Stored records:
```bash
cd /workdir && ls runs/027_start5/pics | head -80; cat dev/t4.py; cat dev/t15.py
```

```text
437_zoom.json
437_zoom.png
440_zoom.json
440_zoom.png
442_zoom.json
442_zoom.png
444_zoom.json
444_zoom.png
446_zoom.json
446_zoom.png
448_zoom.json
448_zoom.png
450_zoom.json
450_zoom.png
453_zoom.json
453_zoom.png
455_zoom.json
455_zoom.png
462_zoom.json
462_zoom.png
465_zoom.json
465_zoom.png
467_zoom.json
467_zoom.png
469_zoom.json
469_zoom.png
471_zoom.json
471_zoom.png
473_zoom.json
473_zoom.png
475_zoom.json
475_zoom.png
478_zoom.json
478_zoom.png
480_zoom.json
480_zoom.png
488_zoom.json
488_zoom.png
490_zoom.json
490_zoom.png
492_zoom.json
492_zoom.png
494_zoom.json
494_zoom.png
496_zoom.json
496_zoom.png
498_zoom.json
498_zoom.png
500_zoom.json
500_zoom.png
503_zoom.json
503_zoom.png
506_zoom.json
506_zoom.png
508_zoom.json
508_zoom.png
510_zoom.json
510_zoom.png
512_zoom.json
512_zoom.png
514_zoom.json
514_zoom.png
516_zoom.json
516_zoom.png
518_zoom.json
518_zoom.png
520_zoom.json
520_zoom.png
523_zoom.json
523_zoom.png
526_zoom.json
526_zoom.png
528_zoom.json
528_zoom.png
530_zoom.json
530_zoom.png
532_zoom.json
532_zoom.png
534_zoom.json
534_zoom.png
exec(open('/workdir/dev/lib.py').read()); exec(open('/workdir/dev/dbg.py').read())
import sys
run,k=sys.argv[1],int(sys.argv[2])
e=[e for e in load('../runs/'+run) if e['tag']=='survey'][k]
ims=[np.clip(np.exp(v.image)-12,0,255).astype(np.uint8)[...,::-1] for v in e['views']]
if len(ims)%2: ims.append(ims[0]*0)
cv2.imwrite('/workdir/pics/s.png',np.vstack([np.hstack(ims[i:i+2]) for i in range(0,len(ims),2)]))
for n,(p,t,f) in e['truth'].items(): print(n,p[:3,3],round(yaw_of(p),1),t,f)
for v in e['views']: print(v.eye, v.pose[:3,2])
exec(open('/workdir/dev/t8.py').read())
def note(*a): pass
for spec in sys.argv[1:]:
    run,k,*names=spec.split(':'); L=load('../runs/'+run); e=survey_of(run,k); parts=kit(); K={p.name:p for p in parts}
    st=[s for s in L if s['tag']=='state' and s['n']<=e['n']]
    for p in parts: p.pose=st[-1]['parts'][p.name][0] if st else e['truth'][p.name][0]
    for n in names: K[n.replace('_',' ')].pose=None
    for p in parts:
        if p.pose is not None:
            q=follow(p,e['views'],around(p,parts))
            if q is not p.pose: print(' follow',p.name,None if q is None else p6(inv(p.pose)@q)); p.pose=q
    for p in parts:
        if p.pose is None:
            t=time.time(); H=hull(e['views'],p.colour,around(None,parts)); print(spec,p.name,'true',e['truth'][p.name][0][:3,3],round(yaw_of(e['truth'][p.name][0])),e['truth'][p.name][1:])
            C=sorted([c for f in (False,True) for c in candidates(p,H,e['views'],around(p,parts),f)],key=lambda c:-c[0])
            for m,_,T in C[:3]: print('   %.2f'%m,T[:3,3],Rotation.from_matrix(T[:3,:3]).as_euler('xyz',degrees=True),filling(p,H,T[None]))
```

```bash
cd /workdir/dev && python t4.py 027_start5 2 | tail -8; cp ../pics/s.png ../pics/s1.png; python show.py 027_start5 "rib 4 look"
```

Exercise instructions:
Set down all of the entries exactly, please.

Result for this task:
```bash
cd /workdir && ls runs/027_start5/pics | head -80; cat dev/t4.py; cat dev/t15.py
```

```text
437_zoom.json
437_zoom.png
440_zoom.json
440_zoom.png
442_zoom.json
442_zoom.png
444_zoom.json
444_zoom.png
446_zoom.json
446_zoom.png
448_zoom.json
448_zoom.png
450_zoom.json
450_zoom.png
453_zoom.json
453_zoom.png
455_zoom.json
455_zoom.png
462_zoom.json
462_zoom.png
465_zoom.json
465_zoom.png
467_zoom.json
467_zoom.png
469_zoom.json
469_zoom.png
471_zoom.json
471_zoom.png
473_zoom.json
473_zoom.png
475_zoom.json
475_zoom.png
478_zoom.json
478_zoom.png
480_zoom.json
480_zoom.png
488_zoom.json
488_zoom.png
490_zoom.json
490_zoom.png
492_zoom.json
492_zoom.png
494_zoom.json
494_zoom.png
496_zoom.json
496_zoom.png
498_zoom.json
498_zoom.png
500_zoom.json
500_zoom.png
503_zoom.json
503_zoom.png
506_zoom.json
506_zoom.png
508_zoom.json
508_zoom.png
510_zoom.json
510_zoom.png
512_zoom.json
512_zoom.png
514_zoom.json
514_zoom.png
516_zoom.json
516_zoom.png
518_zoom.json
518_zoom.png
520_zoom.json
520_zoom.png
523_zoom.json
523_zoom.png
526_zoom.json
526_zoom.png
528_zoom.json
528_zoom.png
530_zoom.json
530_zoom.png
532_zoom.json
532_zoom.png
534_zoom.json
534_zoom.png
exec(open('/workdir/dev/lib.py').read()); exec(open('/workdir/dev/dbg.py').read())
import sys
run,k=sys.argv[1],int(sys.argv[2])
e=[e for e in load('../runs/'+run) if e['tag']=='survey'][k]
ims=[np.clip(np.exp(v.image)-12,0,255).astype(np.uint8)[...,::-1] for v in e['views']]
if len(ims)%2: ims.append(ims[0]*0)
cv2.imwrite('/workdir/pics/s.png',np.vstack([np.hstack(ims[i:i+2]) for i in range(0,len(ims),2)]))
for n,(p,t,f) in e['truth'].items(): print(n,p[:3,3],round(yaw_of(p),1),t,f)
for v in e['views']: print(v.eye, v.pose[:3,2])
exec(open('/workdir/dev/t8.py').read())
def note(*a): pass
for spec in sys.argv[1:]:
    run,k,*names=spec.split(':'); L=load('../runs/'+run); e=survey_of(run,k); parts=kit(); K={p.name:p for p in parts}
    st=[s for s in L if s['tag']=='state' and s['n']<=e['n']]
    for p in parts: p.pose=st[-1]['parts'][p.name][0] if st else e['truth'][p.name][0]
    for n in names: K[n.replace('_',' ')].pose=None
    for p in parts:
        if p.pose is not None:
            q=follow(p,e['views'],around(p,parts))
            if q is not p.pose: print(' follow',p.name,None if q is None else p6(inv(p.pose)@q)); p.pose=q
    for p in parts:
        if p.pose is None:
            t=time.time(); H=hull(e['views'],p.colour,around(None,parts)); print(spec,p.name,'true',e['truth'][p.name][0][:3,3],round(yaw_of(e['truth'][p.name][0])),e['truth'][p.name][1:])
            C=sorted([c for f in (False,True) for c in candidates(p,H,e['views'],around(p,parts),f)],key=lambda c:-c[0])
            for m,_,T in C[:3]: print('   %.2f'%m,T[:3,3],Rotation.from_matrix(T[:3,:3]).as_euler('xyz',degrees=True),filling(p,H,T[None]))
```

```bash
cd /workdir/dev && python t4.py 027_start5 2 | tail -8; cp ../pics/s.png ../pics/s1.png; python show.py 027_start5 "rib 4 look"
```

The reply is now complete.